For cash-rich investors looking for opportunities Indian equities could offer a good bet. After sulking in the wilderness for many months, as policy indecisions by the government drove the economy towards the brink, there is a turnaround in the works. It is still early days but the trend has clearly changed and confidence is returning. All the signs indicate the worst is truly behind us.

The Bombay Stock Exchange’s Sensex, a top-30 share index that is widely tracked by fund managers, rallied 7.6 per cent in September, its biggest monthly gain since January, driven by a slew of measures to boost foreign direct investment and temper government subsidies.

The benchmark rose to 18,762.74 on Friday -- its highest close in 14 months – and is likely to top 20,000 by December if not earlier.

Big foreign portfolio investors were the primary buyers in September, pouring in almost $3.6 billion according to provisional figures from the Securities and Exchange Board of India. Overseas funds have bought shares worth $15.9 billion since the start of January, and together with investments in debt, the total inflow in the year to date is nearly $20.7 billion. There is a good chance of equity inflows doubling in the December quarter.

“If you have money and a little patience, this is the time to start accumulating,” said equity salesman Mehul Patel. “The mood is firmly upbeat. The phones are ringing again.”

The trigger for the revival in market sentiment was a raft of reforms announced by the government in a span of 48 hours two weeks ago. The measures – opening up the $500 billion retail market to foreign supermarket chains, raising foreign ownership limits in domestic airlines and media, and raising state-controlled prices of diesel – were the first major policy initiatives by the ruling coalition in eight years.

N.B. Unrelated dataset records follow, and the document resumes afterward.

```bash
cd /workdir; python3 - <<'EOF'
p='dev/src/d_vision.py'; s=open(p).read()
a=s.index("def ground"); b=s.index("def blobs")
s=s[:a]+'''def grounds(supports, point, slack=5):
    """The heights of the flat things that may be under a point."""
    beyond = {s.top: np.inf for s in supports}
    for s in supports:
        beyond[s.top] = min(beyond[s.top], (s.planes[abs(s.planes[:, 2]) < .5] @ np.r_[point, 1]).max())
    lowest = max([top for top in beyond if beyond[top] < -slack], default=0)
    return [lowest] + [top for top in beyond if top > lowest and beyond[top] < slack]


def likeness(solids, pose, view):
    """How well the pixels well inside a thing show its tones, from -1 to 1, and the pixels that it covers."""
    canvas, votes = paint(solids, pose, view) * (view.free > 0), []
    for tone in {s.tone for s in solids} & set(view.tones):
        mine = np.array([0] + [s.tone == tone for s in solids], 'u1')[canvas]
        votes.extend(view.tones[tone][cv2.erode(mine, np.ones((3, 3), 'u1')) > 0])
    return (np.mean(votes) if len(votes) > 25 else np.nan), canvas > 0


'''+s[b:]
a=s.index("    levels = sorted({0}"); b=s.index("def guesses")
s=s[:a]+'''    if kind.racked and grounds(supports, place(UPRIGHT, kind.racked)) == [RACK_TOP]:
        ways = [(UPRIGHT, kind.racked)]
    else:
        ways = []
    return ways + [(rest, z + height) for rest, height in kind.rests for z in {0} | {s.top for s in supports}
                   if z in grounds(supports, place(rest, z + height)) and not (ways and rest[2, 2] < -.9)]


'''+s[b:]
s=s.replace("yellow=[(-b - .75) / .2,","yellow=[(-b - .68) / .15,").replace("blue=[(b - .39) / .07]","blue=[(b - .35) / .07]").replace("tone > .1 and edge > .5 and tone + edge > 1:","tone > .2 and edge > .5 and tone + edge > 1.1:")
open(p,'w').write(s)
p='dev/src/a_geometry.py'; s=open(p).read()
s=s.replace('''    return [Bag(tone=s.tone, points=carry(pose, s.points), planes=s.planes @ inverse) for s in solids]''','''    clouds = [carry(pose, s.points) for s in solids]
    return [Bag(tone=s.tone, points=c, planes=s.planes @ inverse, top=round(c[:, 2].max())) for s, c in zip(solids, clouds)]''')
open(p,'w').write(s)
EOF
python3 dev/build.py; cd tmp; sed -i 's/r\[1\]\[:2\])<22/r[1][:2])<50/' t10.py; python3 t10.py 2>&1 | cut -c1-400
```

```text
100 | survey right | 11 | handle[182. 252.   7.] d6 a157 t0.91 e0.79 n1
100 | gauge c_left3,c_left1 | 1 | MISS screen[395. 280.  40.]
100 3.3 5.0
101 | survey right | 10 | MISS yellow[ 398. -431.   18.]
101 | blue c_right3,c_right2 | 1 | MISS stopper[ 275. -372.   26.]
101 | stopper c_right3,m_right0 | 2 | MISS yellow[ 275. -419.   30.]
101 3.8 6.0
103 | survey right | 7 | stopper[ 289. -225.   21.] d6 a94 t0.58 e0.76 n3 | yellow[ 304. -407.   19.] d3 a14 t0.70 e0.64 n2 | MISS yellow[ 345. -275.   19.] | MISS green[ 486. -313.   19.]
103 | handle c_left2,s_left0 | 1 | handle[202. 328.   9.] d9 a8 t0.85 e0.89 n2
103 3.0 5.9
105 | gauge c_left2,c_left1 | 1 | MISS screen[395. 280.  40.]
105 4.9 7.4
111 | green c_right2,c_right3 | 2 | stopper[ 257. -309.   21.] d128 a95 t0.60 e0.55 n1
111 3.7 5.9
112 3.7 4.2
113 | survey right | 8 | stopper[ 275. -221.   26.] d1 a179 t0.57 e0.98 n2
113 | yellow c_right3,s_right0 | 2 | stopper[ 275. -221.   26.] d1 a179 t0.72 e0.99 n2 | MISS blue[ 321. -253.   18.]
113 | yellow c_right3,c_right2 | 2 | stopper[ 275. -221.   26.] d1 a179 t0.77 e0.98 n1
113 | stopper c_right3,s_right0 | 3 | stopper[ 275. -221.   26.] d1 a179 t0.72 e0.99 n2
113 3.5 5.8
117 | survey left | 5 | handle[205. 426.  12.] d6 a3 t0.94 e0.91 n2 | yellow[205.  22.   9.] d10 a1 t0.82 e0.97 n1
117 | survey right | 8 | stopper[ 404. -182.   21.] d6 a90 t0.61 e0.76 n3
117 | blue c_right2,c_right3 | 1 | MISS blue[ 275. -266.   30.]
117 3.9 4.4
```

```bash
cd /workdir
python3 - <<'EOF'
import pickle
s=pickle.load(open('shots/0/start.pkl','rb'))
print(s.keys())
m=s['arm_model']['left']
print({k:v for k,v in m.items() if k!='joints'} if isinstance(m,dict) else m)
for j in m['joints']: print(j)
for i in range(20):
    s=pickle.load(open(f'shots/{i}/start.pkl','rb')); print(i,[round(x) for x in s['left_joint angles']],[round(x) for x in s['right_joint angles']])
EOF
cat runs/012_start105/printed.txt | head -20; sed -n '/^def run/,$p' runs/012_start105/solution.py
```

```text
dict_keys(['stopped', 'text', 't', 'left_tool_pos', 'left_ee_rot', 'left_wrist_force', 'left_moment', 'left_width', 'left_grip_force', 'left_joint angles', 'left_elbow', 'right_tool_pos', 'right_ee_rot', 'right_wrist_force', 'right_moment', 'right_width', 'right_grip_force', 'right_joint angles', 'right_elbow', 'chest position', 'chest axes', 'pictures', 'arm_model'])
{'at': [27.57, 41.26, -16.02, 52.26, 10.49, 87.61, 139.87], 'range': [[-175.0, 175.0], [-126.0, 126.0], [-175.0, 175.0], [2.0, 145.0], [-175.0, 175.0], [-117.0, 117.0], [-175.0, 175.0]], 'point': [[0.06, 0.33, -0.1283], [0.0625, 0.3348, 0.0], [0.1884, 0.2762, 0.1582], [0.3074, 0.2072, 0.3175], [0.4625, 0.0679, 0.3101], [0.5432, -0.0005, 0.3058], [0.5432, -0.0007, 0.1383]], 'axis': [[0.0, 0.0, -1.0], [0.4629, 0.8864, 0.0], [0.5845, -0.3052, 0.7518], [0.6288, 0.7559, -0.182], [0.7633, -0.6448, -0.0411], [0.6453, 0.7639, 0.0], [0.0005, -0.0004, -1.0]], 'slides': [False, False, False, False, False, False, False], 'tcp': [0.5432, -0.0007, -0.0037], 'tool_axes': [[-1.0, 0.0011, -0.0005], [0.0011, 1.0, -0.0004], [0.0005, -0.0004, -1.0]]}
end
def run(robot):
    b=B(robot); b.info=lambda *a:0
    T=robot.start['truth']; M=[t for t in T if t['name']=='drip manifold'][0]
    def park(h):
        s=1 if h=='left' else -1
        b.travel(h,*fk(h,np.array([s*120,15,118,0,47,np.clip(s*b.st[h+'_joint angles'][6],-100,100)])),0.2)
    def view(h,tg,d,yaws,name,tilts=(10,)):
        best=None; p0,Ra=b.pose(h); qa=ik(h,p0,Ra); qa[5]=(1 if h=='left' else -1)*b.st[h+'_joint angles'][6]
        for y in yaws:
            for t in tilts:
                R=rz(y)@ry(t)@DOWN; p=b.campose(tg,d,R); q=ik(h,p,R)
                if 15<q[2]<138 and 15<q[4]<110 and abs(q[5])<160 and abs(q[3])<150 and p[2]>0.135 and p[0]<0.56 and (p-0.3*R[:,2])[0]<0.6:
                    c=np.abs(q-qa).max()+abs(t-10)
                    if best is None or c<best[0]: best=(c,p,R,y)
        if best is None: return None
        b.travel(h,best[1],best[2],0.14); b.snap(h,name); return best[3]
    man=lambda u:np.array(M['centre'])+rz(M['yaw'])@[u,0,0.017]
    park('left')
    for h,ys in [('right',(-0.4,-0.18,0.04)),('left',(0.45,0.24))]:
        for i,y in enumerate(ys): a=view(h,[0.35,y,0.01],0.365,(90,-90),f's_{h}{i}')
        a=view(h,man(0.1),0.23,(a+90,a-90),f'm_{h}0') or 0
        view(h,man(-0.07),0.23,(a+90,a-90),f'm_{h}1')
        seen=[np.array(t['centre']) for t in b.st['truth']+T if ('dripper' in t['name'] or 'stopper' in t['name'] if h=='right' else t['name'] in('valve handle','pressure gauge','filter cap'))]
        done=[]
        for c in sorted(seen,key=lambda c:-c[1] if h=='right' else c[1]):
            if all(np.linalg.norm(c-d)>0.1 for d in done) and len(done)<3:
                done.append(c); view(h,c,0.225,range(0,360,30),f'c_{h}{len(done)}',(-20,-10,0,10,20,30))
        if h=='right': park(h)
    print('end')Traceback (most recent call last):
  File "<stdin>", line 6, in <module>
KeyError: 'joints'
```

It came after economic growth wilted to below 6 per cent from a heady above 9 per cent until a year and a half ago. The slowdown together with high inflation and a worsening fiscal health of the government had raised the heckles of ratings agencies who put New Delhi on notice for a possible downgrade to junk status. After keeping mum as the situation deteriorated, Prime Minister Manmohan Singh was jolted into action after foreign media termed him as an effectual leader.

Singh, an economist who made a name as the architect of economic reforms in the early 1990s when he was finance minister, does not have a political base. The 80-year-old is dependent on Congress party boss Sonia Gandhi, the Italian-born wife of assassinated former prime minister Rajiv Gandhi, a lady with a penchant for populist schemes and adverse to reforms.

The flurry of action has raised expectations Singh and Finance Minister P. Chidambaram, an able pro-market leader, would push ahead with long awaited opening up of the insurance and pension sectors.

There are also hopes the government would tighten the belt on subsidies, which have shot through the roof and have not really benefited the poor.

Prices of diesel are kept low on the pretext of helping farmers to drive their pump-sets and also because it’s the primary fuel for trucks and locomotives. However, diesel is increasingly consumed by cars and sport utility vehicles owned by the rich.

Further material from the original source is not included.